One of the most important trends underpinning markets today is the passive bid.
That’s simply the term for the fact that money comes into the market. If you’re participating in a 401(k) plan, you’re part of the passive bid. Each payday, the money that gets deducted from your paycheck goes into your investment funds.
In turn, that money moves down to individual stocks that get bought up. Payday after payday after payday.
In time, this trend could reverse. A rising unemployment rate. Higher withdrawals from retirees from stocks as they shift to bonds.
Until that shift changes, it’s a structural reason why stocks are the best game in town – and why investors should buy market pullbacks.
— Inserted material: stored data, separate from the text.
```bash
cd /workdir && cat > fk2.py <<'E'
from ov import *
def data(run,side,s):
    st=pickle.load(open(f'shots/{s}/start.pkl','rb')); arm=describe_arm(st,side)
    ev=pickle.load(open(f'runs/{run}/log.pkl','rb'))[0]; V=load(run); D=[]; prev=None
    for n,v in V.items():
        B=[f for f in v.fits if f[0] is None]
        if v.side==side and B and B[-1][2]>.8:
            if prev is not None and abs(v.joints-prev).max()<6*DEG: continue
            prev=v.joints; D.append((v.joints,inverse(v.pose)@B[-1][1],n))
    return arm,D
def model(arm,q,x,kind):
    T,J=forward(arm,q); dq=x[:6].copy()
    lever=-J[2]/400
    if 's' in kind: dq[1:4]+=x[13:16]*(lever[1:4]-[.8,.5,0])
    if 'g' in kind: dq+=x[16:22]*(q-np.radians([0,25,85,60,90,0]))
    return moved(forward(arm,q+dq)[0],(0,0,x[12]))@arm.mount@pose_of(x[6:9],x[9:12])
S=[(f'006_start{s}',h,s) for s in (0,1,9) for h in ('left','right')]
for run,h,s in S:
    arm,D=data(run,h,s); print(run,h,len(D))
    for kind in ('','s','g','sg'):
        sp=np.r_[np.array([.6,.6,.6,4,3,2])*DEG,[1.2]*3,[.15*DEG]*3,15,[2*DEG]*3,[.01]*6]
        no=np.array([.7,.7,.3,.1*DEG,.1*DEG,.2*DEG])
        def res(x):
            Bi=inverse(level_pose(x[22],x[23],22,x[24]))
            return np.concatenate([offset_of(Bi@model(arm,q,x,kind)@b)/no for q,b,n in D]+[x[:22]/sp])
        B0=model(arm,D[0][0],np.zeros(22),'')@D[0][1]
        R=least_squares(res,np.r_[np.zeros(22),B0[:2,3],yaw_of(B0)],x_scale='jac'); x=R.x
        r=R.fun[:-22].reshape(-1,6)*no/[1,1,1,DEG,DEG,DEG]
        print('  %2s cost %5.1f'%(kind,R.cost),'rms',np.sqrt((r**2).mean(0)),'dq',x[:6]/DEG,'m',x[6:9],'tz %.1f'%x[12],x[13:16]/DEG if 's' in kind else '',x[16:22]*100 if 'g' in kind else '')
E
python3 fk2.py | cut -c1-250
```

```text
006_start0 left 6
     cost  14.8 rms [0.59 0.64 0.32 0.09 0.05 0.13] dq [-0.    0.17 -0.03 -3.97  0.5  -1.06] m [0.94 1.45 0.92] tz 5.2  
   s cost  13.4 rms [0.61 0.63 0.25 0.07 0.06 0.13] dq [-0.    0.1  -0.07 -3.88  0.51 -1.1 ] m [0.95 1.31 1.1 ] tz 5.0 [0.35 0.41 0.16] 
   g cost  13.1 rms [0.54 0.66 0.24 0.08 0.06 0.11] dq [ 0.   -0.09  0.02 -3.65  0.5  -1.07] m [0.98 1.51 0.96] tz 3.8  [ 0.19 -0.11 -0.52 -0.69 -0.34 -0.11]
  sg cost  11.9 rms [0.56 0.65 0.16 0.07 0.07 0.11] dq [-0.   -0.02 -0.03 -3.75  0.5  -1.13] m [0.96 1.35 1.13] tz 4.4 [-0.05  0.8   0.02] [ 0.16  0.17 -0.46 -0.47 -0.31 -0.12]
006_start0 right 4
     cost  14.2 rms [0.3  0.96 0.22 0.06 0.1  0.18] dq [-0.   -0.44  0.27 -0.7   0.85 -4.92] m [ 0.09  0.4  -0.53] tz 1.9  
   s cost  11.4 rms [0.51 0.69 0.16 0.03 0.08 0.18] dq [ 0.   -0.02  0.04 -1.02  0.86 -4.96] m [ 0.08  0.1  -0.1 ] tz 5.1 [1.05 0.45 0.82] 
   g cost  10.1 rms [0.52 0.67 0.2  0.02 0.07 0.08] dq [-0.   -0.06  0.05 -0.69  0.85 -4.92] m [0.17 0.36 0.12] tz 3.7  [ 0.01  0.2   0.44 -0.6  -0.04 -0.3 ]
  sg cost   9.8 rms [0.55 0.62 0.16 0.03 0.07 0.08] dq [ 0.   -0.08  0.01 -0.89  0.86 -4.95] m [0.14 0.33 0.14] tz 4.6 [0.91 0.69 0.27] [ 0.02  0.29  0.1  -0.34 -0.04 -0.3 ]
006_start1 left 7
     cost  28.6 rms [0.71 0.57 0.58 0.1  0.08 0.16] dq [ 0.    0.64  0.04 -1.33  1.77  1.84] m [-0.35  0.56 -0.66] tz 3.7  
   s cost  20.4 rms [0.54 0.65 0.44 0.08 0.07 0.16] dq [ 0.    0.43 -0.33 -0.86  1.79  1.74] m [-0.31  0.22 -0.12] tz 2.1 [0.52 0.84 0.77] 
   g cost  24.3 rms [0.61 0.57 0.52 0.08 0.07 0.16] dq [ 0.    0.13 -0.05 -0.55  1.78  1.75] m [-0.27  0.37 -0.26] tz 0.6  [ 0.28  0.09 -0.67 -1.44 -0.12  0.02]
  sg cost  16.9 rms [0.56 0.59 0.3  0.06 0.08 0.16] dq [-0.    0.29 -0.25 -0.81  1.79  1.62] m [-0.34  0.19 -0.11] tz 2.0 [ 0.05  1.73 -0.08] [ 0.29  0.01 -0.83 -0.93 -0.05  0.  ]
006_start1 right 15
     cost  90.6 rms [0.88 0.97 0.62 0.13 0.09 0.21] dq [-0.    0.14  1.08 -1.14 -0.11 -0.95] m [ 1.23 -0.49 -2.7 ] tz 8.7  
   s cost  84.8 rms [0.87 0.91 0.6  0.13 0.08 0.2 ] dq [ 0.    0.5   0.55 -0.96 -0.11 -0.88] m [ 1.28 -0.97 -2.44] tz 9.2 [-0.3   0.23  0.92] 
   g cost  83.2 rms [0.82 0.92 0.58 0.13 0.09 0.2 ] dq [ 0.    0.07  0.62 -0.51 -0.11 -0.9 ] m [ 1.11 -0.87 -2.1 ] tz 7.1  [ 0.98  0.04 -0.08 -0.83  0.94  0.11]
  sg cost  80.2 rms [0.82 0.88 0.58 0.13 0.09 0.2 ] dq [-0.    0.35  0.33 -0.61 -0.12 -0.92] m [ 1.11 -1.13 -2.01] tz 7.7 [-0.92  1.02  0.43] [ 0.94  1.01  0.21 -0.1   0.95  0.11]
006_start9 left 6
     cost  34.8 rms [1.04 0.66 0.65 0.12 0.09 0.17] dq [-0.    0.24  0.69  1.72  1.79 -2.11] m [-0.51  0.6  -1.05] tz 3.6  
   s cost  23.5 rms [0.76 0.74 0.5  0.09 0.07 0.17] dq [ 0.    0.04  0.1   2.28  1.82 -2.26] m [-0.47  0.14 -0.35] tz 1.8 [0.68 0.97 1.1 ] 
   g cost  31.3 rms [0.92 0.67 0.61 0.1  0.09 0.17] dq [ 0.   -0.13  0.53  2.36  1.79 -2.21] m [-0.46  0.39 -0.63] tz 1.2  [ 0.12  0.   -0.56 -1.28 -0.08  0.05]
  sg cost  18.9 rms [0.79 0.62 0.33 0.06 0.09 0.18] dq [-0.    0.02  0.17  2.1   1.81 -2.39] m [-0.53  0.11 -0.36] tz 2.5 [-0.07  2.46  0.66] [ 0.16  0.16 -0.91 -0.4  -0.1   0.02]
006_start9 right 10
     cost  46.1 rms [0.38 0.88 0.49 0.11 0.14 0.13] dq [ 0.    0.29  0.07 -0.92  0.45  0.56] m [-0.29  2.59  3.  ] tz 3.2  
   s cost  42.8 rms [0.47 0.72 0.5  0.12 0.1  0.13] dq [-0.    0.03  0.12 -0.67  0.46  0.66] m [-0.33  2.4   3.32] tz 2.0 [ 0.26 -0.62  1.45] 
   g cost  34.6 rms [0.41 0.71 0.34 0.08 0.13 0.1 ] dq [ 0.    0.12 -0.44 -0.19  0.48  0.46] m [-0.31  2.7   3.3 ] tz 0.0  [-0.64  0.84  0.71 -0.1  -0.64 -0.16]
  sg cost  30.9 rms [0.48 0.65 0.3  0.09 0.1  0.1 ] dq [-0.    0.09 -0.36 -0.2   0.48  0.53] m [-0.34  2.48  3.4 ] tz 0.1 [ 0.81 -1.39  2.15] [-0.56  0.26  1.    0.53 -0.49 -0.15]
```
Today, the passive bid is also drawing capital to crypto. Just consider how Vanguard’s small-cap ETFs are regular buyers of Strategy:
Vanguard’s Strategy holdings now top 8% of the company – and rising
Strategy – formerly MicroStrategy, until its market cap hit $100 billion – is best known today for aggressively buying bitcoin and holding it. Given that Strategy is in a number of funds, there’s already passive money flowing to shares today.
The money flowing to Strategy could soar even higher if the company is added to the S&P 500 later in the year.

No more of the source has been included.